Franz Ferdinand Previews New Songs: Rob Sheffield Is There
Why are Franz Ferdinand the perfect live band? They just are. The only band in the history of the universe equally influenced by The Monkees and The Birthday Party, the boys who figured out how Blondie would sound if Debbie Harry were the one who banged the drums, shakers of hips and biters of lips, the Scottish-gentry dancewhore foursome did a special one-off show at New York’s Bowery Ballroom on Wednesday night, in front of several hundred hardcore fans. They previewed five phenomenal new songs, and played an eccentric bag of older songs, skipping obvious hits (no “Do You Want To,” no “Eleanor Put Your Boots On,” even though Eleanor was right there rocking in the crowd) for fan faves like the early B-side “Shopping For Blood.”
Nick McCarthy wore a blood-red version of The Beatles’ Shea Stadium suit, while Alex Kapranos wore some ridiculously skintight red-and-gold cowboy shirt. “I didn’t think I was going to be able to play my red guitar,” Alex said, strapping on said instrument for “Walk Away.” “I thought it would clash with my shirt.” It did, but then, one of the great things about this band is they clash with everything in the room. I’ve seen them on tiny stages (Northsix, R.I.P.) and huge ones, but they never falter. They slayed the fans with a few songs from their classic debut (“Take Me Out,” “Michael,” “The Dark of the Matinee”) and a few from their even better second album, You Could Have It So Much Better. (Weird fact: most of the best second albums in rock & roll history have been made in the past five years. What could this mean?)

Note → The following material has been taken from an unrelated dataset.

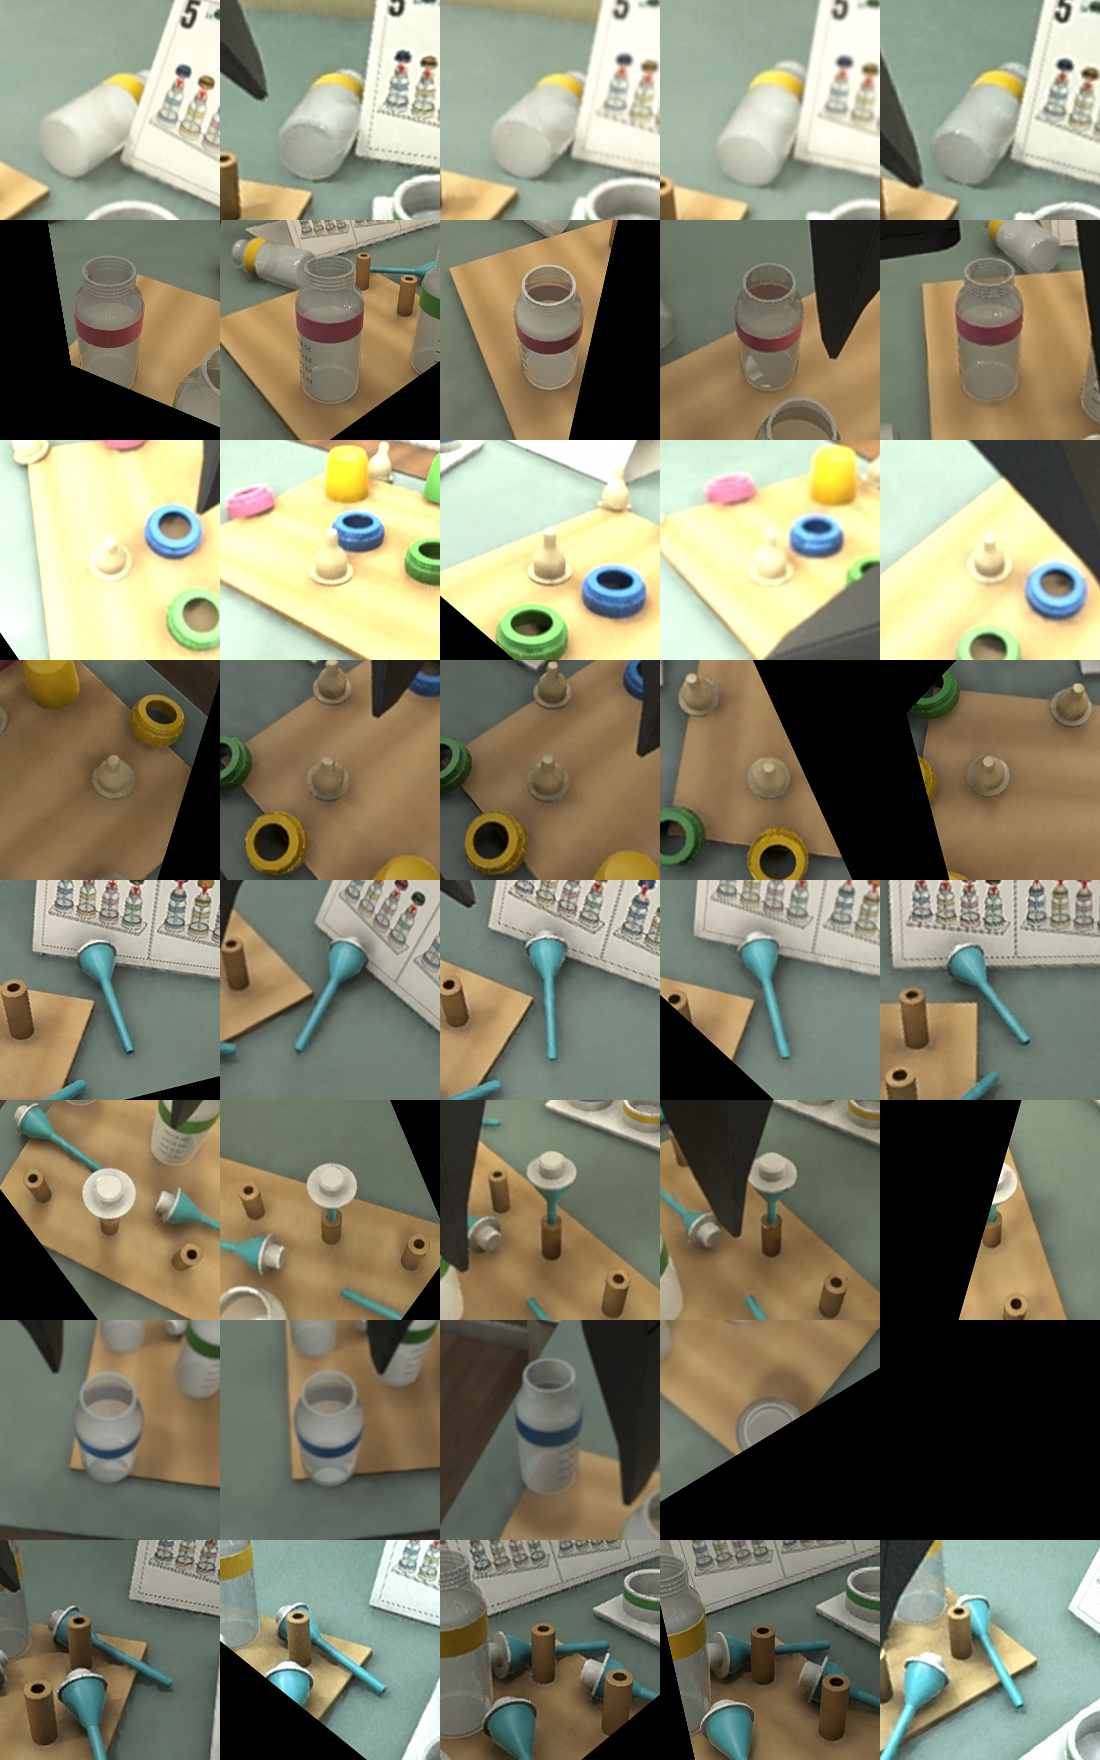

But it was the synth-rich new songs that generated the most excitement: The Lee Dorsey R&B strut of “Favorite Lie,” the Beatlesque filigrees of “Anyone In Love,” the smashing sing-along “English Goodbye.” The most intense moment was the brand new “Turn It On,” with Nick McCarthy playing a big fat Moog hook while Alex Kapranos snarled, “It ain’t easy being this kind of lover,” ending with a Beatle-style “yeah, yeah, yeah” hook. Somehow, it managed to combine Sleater-Kinney’s “Turn It On” with Genesis’ “Turn It On Again” — a very Franz Ferdinand kind of achievement.